I traditori si svelano.
Nei giorni seguenti il piccolo drappello continuò a marciare attraverso a quelle grandi boscaglie aprendosi faticosamente il passo fra quei giganteschi macchioni di banani, di mangostani, di arenghe saccarifere, di cavoli caraibi, di artocarpi, di sagù, di manghi, di tek, di cedri, di bambù, di nipa, di piper betel, di arecche, di liane e di bambù di ogni specie, abbattendo qualche uccello o qualche piccolo mammifero, o qualche babirussa per la cena o per la colazione.
Avevano già attraversati parecchi fiumicelli pullulanti di enormi serpenti d’acqua e di orridi coccodrilli chiamati laggiù gaviali ed anche il Tananduriam, ragguardevole corso d’acqua, che dopo un giro tortuosissimo si versa nella profonda baia di Papan-Durian.
Non dovevano distare che tre o quattro giornate da Semmeridan, la città tanto sospirata da tutti, ma per ben diversi motivi, quando, l’ottavo giorno, un avvenimento inatteso minacciò di far naufragare le speranze dell’irlandese e dei suoi compagni.
Si erano assisi ai piedi di un’altura, ultimo contrafforte dei monti Kaniungan, in mezzo ad una fitta foresta popolata da numerose truppe di scimmie verdi, quadrumani che nel viso somigliano all’uomo, che vivono in bande grosse e che amano la vicinanza delle acque, quando giunsero ai loro orecchi delle grida lontane.
Sapendo di essere ancora lontani dalle rive del Koti, le cui acque bagnano Semmeridan e non ignorando che le foreste di quell’isola sono popolate da tribù ferocissime, si erano alzati come un solo uomo, colle armi in pugno.
– Che ci siano dei Dayaki in questi dintorni? – chiese Held, con viva inquietudine a O’Paddy, che era diventato leggermente pallido.
– O dei Biagiassi?... – rispose questi. – Gli uni non sono migliori degli altri e vi raccomando di non fare uso delle armi se non ci assalgono. Nascondiamoci in mezzo a queste macchie di bambù e lasciamoli passare, se vengono da queste parti.
S’affrettarono a nascondersi fra le canne giganti, dopo d’aver fatto scomparire, con grande cura, le tracce della loro fermata.
Le grida andavano avvicinandosi rapidamente, come se quegli uomini corressero attraverso la grande foresta. Di tratto in tratto si udivano a urlare:
– Batang’orang!... Batang’orang!...
– Sono Dayaki!... – esclamò O’Paddy, con accento furioso. – Che il diavolo se li porti via quei tagliatori di teste.
– Come lo sapete? – chiese Held.
– Conosco un po’ la loro lingua.
– Cosa significa questo batang-orang?
– Schiavo.
– Che inseguano qualche schiavo?
– Tacete!... Udite!...
– Amok!... Amok!... – urlavano allora quelle voci, che erano già assai vicine.

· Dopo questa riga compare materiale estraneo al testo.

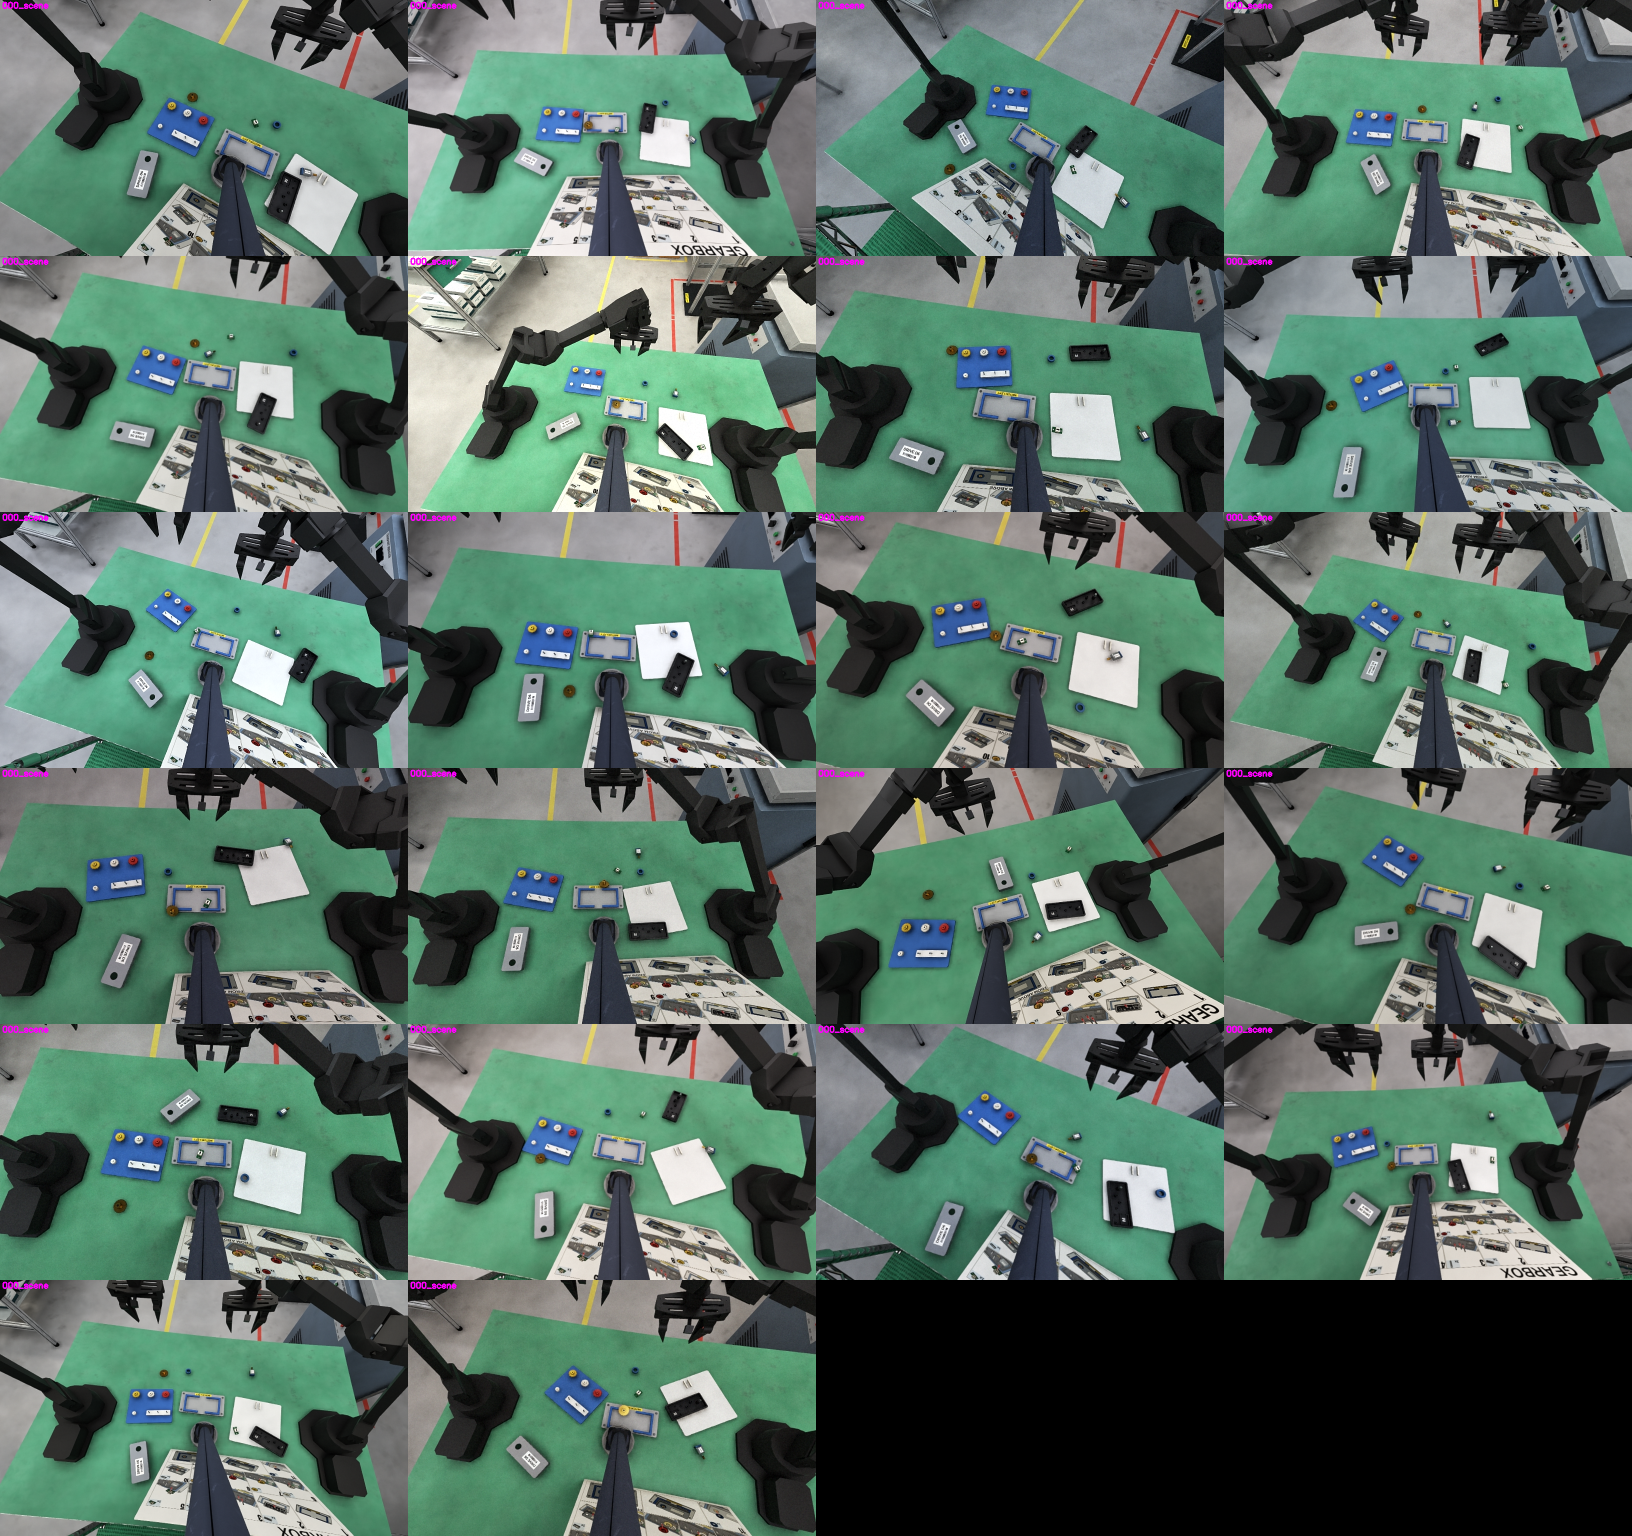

– Comprendo – disse O’Paddy. – Inseguono uno schiavo che si è ubbriacato d’oppio per compiere qualche vendetta.
– Eccoli!... – esclamò il soldato. – Tuoni!... Cosa succede?...
Un uomo era uscito dalla foresta e s’era slanciato attraverso alla radura che si estendeva dinanzi al macchione di bambù.
Era un individuo di statura alta, svelto, colla pelle foschissima, i lineamenti fini, regolari, rassomiglianti a quelli degli indù, e coperto da un sottanino semistracciato. Aveva i capelli in disordine, gli occhi strambuzzati, i lineamenti sconvolti, la bocca coperta da una spuma sanguigna e nella destra stringeva una di quelle pesanti sciabole intarsiate con pezzi d’ottone, strette alla base, larghe ed in forma di doccia verso la punta e col manico di corno fantasticamente intagliato, chiamate dai dayaki parangs-ilang.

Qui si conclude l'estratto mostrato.